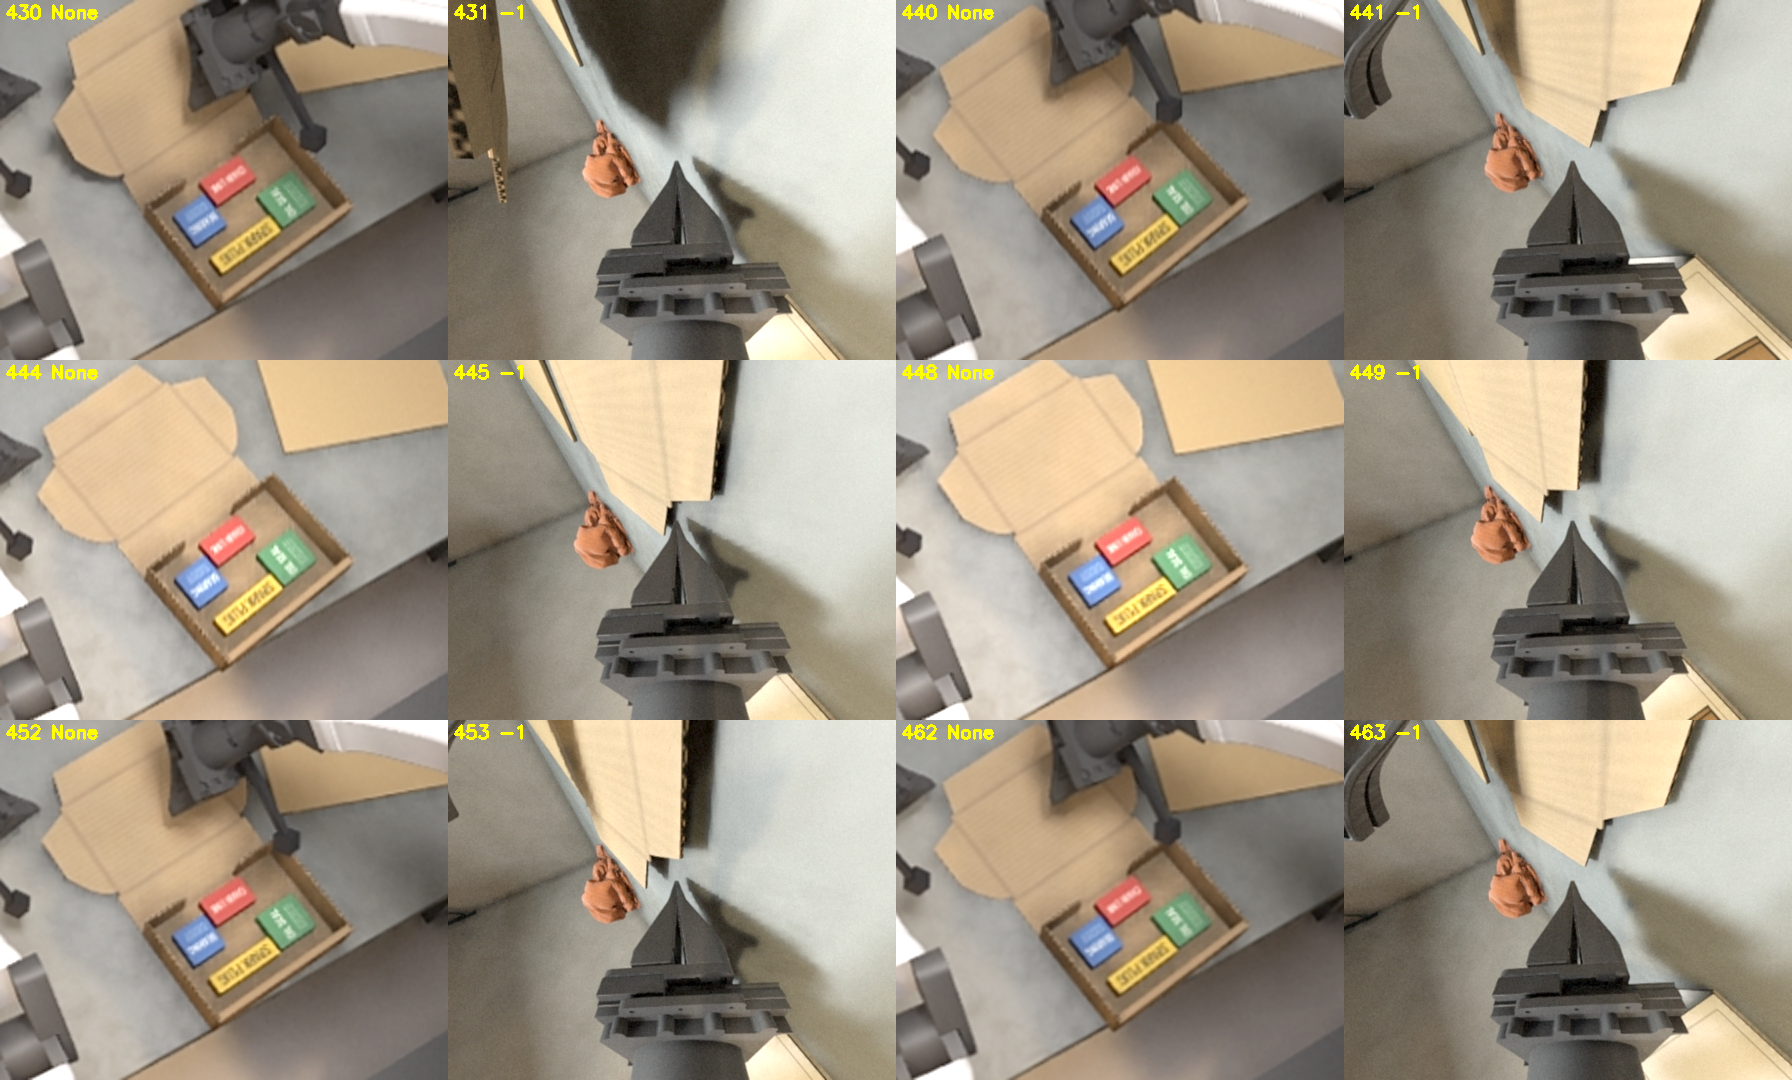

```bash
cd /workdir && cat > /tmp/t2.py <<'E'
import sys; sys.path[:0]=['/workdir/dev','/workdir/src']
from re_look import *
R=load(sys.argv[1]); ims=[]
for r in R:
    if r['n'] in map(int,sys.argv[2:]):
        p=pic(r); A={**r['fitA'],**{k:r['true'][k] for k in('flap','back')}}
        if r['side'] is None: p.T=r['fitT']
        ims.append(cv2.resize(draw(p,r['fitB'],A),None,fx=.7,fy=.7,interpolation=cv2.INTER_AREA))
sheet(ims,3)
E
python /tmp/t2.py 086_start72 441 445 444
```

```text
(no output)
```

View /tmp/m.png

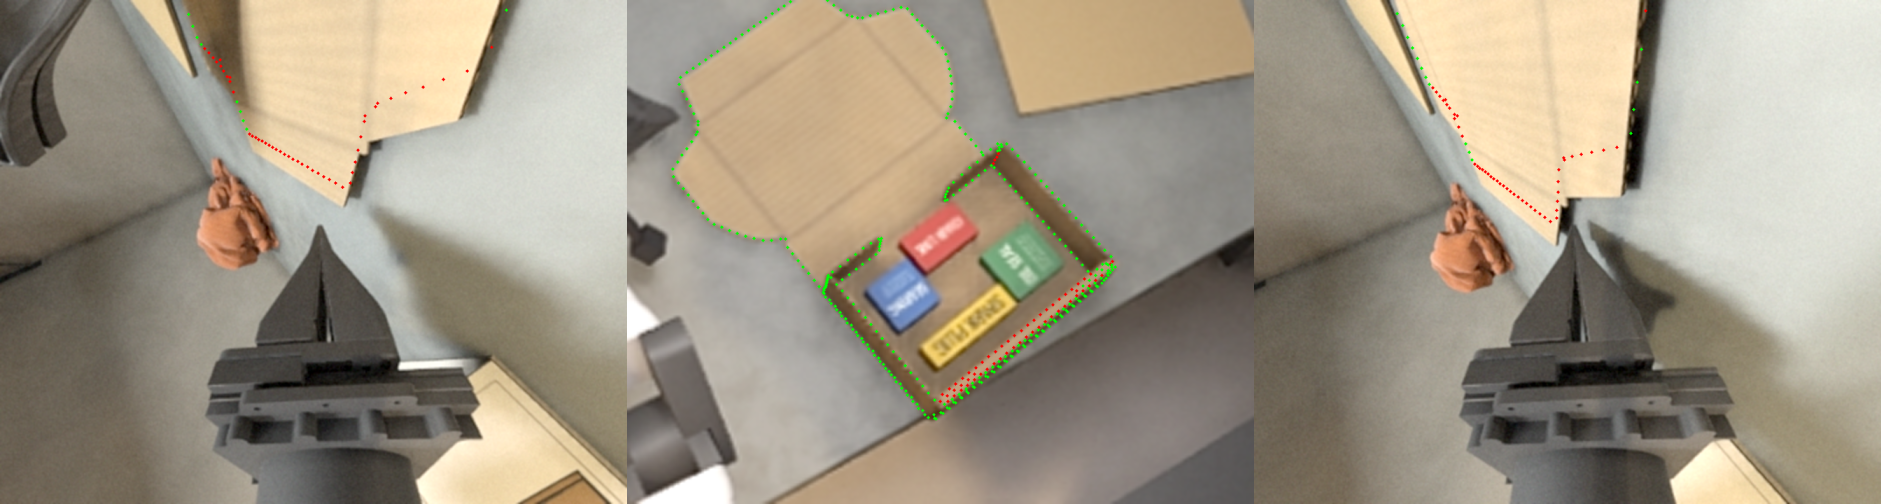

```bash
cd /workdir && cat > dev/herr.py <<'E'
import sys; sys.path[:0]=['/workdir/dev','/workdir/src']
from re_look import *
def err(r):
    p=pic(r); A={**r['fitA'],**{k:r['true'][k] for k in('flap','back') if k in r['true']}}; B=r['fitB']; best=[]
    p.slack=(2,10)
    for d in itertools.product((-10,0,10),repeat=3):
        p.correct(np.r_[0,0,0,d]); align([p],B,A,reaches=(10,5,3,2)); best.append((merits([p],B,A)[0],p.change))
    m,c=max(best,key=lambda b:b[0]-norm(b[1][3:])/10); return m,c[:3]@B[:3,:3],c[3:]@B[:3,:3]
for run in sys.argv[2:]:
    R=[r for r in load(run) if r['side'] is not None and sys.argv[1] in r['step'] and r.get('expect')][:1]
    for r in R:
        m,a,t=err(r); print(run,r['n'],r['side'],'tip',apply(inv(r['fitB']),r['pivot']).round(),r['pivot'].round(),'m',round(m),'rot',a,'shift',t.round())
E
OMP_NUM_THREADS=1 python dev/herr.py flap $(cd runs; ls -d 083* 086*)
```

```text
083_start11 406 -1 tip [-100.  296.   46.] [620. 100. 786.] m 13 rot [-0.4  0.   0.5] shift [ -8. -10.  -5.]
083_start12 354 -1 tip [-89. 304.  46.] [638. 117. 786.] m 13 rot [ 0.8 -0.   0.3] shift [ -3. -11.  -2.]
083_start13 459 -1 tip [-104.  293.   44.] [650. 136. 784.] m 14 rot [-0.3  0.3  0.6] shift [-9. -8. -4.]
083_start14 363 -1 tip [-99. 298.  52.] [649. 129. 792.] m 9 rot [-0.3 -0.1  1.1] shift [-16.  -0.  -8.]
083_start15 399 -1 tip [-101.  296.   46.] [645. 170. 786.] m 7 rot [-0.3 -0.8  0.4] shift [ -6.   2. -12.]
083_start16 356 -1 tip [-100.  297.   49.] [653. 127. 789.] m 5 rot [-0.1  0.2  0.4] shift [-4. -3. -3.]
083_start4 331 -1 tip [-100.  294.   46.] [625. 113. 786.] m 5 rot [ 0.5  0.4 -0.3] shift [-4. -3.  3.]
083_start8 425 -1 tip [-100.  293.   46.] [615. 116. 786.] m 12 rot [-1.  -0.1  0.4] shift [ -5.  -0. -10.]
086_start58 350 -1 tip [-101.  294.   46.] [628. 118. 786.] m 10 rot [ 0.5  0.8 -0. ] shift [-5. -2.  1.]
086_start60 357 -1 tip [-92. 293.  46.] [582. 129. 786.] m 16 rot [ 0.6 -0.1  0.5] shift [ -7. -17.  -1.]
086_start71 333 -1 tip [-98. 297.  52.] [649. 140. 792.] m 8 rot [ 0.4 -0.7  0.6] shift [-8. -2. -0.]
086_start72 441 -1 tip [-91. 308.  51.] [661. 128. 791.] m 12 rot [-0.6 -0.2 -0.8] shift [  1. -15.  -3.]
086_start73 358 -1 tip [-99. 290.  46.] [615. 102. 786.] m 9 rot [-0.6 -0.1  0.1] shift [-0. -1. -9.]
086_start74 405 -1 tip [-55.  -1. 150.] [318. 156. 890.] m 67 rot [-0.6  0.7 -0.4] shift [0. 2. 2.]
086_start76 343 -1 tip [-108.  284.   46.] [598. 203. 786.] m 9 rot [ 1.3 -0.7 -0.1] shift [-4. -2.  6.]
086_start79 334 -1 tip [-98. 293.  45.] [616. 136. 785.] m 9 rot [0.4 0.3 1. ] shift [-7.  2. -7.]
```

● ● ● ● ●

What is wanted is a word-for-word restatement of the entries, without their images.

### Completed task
```bash
cd /workdir && cat > /tmp/t2.py <<'E'
import sys; sys.path[:0]=['/workdir/dev','/workdir/src']
from re_look import *
R=load(sys.argv[1]); ims=[]
for r in R:
    if r['n'] in map(int,sys.argv[2:]):
        p=pic(r); A={**r['fitA'],**{k:r['true'][k] for k in('flap','back')}}
        if r['side'] is None: p.T=r['fitT']
        ims.append(cv2.resize(draw(p,r['fitB'],A),None,fx=.7,fy=.7,interpolation=cv2.INTER_AREA))
sheet(ims,3)
E
python /tmp/t2.py 086_start72 441 445 444
```

```text
(no output)
```

View /tmp/m.png


```bash
cd /workdir && cat > dev/herr.py <<'E'
import sys; sys.path[:0]=['/workdir/dev','/workdir/src']
from re_look import *
def err(r):
    p=pic(r); A={**r['fitA'],**{k:r['true'][k] for k in('flap','back') if k in r['true']}}; B=r['fitB']; best=[]
    p.slack=(2,10)
    for d in itertools.product((-10,0,10),repeat=3):
        p.correct(np.r_[0,0,0,d]); align([p],B,A,reaches=(10,5,3,2)); best.append((merits([p],B,A)[0],p.change))
    m,c=max(best,key=lambda b:b[0]-norm(b[1][3:])/10); return m,c[:3]@B[:3,:3],c[3:]@B[:3,:3]
for run in sys.argv[2:]:
    R=[r for r in load(run) if r['side'] is not None and sys.argv[1] in r['step'] and r.get('expect')][:1]
    for r in R:
        m,a,t=err(r); print(run,r['n'],r['side'],'tip',apply(inv(r['fitB']),r['pivot']).round(),r['pivot'].round(),'m',round(m),'rot',a,'shift',t.round())
E
OMP_NUM_THREADS=1 python dev/herr.py flap $(cd runs; ls -d 083* 086*)
```

```text
083_start11 406 -1 tip [-100.  296.   46.] [620. 100. 786.] m 13 rot [-0.4  0.   0.5] shift [ -8. -10.  -5.]
083_start12 354 -1 tip [-89. 304.  46.] [638. 117. 786.] m 13 rot [ 0.8 -0.   0.3] shift [ -3. -11.  -2.]
083_start13 459 -1 tip [-104.  293.   44.] [650. 136. 784.] m 14 rot [-0.3  0.3  0.6] shift [-9. -8. -4.]
083_start14 363 -1 tip [-99. 298.  52.] [649. 129. 792.] m 9 rot [-0.3 -0.1  1.1] shift [-16.  -0.  -8.]
083_start15 399 -1 tip [-101.  296.   46.] [645. 170. 786.] m 7 rot [-0.3 -0.8  0.4] shift [ -6.   2. -12.]
083_start16 356 -1 tip [-100.  297.   49.] [653. 127. 789.] m 5 rot [-0.1  0.2  0.4] shift [-4. -3. -3.]
083_start4 331 -1 tip [-100.  294.   46.] [625. 113. 786.] m 5 rot [ 0.5  0.4 -0.3] shift [-4. -3.  3.]
083_start8 425 -1 tip [-100.  293.   46.] [615. 116. 786.] m 12 rot [-1.  -0.1  0.4] shift [ -5.  -0. -10.]
086_start58 350 -1 tip [-101.  294.   46.] [628. 118. 786.] m 10 rot [ 0.5  0.8 -0. ] shift [-5. -2.  1.]
086_start60 357 -1 tip [-92. 293.  46.] [582. 129. 786.] m 16 rot [ 0.6 -0.1  0.5] shift [ -7. -17.  -1.]
086_start71 333 -1 tip [-98. 297.  52.] [649. 140. 792.] m 8 rot [ 0.4 -0.7  0.6] shift [-8. -2. -0.]
086_start72 441 -1 tip [-91. 308.  51.] [661. 128. 791.] m 12 rot [-0.6 -0.2 -0.8] shift [  1. -15.  -3.]
086_start73 358 -1 tip [-99. 290.  46.] [615. 102. 786.] m 9 rot [-0.6 -0.1  0.1] shift [-0. -1. -9.]
086_start74 405 -1 tip [-55.  -1. 150.] [318. 156. 890.] m 67 rot [-0.6  0.7 -0.4] shift [0. 2. 2.]
086_start76 343 -1 tip [-108.  284.   46.] [598. 203. 786.] m 9 rot [ 1.3 -0.7 -0.1] shift [-4. -2.  6.]
086_start79 334 -1 tip [-98. 293.  45.] [616. 136. 785.] m 9 rot [0.4 0.3 1. ] shift [-7.  2. -7.]
```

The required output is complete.